Diese Idee wurde allerdings prompt verworfen – »ein besseres Bild wird nicht viele GPUs verkaufen«, wird Huang im Buch zitiert. Allerdings soll dieser Gedankengang den Nvidia-Chef inspiriert haben: Anstelle DLAA für das Verbessern bereits gut aussehender Bilder zu nutzen, stand die Idee der Tensor-Kerne im Raum, die Karten aus dem unteren Ende des Leistungsniveaus auf ein neues Level zu hieven.
Nvidia könnte die Bildverbesserungsfunktion nutzen, um zusätzliche Pixel abzutasten und zu interpolieren, sodass eine Grafikkarte, die für das native Rendern von Grafiken in 1440p-Auflösung (Quad-HD) konzipiert ist, Bilder in der höheren 4K-Auflösung mit einer ähnlichen Bildrate erzeugen könnte. KI würde verwendet werden, um Details zu ergänzen und das Bild mit niedrigerer 1440p-Auflösung in ein Bild mit höherer 4K-Auflösung umzuwandeln.
Tae Kim im Buch »Der Nvidia-Weg«
Laut Kim wurde im Anschluss der Rendering-Experte Aaron Lefohn aus Nvidias Forschungsabteilung nach der Möglichkeit eines KI-gestützten Supersamplings gefragt.
- Lefohn habe die Möglichkeiten hierzu offengelassen und sich eine Woche später mit vielversprechenden Erstresultaten zur DLSS-Forschung gemeldet.
- »Packen Sie es auf die Folien«, soll die Antwort von Huang zur bevorstehenden Präsentation zur SIGGRAPH gelautet haben.
Laut Kim habe der Nvidia-Chef DLSS damit »quasi aus dem Nichts geschaffen«, denn nur er sei in der Lage gewesen, das tatsächliche Potenzial dieser Technologie korrekt einzuordnen.
Nun bleibt festzuhalten, dass, wie eingangs erwähnt, zahlreiche Nvidia-Mitarbeiter und -Führungskräfte sowie Huang selbst zum Buch befragt wurden. Es ist nicht auszuschließen, dass einige Passagen beschönigt dargestellt werden.
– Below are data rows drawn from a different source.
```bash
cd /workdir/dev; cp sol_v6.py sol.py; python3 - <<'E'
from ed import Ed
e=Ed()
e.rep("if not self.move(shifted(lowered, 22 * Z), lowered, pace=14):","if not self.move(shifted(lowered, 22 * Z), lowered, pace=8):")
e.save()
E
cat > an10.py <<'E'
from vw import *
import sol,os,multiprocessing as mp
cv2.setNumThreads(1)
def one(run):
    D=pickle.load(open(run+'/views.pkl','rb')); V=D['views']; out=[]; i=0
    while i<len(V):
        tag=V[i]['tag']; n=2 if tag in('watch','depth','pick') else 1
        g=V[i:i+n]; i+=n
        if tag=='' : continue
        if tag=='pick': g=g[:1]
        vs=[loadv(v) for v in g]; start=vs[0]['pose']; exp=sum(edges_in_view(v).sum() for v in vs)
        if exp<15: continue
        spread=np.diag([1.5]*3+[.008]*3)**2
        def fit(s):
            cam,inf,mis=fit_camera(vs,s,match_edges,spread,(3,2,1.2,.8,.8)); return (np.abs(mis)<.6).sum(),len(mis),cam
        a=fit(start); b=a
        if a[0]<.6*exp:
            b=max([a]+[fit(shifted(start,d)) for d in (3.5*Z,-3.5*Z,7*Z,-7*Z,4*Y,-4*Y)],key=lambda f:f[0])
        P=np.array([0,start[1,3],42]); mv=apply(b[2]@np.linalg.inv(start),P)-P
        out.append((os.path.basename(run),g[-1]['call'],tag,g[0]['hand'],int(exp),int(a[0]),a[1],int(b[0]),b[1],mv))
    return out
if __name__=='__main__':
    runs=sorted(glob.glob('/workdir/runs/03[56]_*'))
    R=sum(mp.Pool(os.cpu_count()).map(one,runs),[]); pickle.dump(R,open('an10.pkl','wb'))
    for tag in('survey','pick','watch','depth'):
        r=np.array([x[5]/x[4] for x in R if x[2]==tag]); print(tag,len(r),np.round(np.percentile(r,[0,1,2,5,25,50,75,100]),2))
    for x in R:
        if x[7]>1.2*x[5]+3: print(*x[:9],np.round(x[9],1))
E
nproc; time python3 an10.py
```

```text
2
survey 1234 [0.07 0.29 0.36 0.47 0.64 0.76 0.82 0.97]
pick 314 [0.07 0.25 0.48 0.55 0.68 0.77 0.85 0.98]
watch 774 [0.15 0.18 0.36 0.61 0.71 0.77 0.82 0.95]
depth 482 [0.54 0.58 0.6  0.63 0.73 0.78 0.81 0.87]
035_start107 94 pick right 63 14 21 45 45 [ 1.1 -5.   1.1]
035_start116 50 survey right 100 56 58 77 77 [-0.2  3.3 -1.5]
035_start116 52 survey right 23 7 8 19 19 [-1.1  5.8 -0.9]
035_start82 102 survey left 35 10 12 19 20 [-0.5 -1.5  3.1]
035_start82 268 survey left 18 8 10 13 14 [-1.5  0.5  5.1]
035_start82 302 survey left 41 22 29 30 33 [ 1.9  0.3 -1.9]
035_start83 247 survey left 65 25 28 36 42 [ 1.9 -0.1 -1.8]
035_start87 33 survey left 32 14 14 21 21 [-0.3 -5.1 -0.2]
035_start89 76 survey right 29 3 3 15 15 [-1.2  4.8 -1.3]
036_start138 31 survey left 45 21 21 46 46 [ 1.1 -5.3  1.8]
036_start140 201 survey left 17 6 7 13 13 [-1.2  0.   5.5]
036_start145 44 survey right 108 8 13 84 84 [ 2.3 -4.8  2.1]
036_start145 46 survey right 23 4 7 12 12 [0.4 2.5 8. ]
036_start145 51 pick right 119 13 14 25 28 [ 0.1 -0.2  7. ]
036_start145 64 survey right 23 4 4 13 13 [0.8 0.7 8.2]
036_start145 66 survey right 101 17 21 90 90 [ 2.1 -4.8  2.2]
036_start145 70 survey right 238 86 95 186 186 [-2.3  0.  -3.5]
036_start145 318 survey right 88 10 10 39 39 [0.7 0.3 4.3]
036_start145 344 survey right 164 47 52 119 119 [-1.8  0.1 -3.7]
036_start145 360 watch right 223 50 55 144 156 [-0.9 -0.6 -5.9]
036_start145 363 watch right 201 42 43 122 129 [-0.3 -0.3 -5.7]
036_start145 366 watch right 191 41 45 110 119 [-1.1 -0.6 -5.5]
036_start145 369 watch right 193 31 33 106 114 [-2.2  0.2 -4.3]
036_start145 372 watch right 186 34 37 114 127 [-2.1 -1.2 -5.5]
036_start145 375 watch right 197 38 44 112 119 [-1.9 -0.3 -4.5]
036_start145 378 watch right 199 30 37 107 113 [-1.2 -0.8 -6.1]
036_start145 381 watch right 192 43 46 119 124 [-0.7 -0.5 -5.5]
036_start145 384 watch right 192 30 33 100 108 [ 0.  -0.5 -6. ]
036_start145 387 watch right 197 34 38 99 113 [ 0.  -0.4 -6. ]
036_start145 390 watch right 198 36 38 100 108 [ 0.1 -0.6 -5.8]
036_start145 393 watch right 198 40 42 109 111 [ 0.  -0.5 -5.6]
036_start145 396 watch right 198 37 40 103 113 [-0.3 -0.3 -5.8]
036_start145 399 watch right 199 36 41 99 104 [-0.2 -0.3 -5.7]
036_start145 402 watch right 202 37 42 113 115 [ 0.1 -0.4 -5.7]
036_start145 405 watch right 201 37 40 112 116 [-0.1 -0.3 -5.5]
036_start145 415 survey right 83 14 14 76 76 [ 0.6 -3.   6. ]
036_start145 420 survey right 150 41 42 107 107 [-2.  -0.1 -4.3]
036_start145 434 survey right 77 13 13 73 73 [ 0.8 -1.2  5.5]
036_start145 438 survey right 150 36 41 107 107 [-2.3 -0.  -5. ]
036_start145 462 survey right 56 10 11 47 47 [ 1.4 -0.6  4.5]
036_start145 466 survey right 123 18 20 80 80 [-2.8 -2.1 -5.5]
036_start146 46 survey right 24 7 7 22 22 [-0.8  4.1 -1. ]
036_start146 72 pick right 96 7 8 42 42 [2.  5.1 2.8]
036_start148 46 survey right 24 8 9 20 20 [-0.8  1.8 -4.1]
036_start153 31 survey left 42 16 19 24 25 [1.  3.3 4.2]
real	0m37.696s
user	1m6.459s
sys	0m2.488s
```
Unbestreitbar ist allerdings der Erfolg, den Nvidia seit Einführung von DLSS einheimsen konnte: In der Zwischenzeit ist das Unternehmen zu einem der wertvollsten Unternehmen der Welt (mit einer Marktkapitalisierung von über 4,5 Billionen US-Dollar) aufgestiegen und bewies mit dem Fokus auf Künstliche Intelligenz zumindest geschäftlich den richtigen Riecher.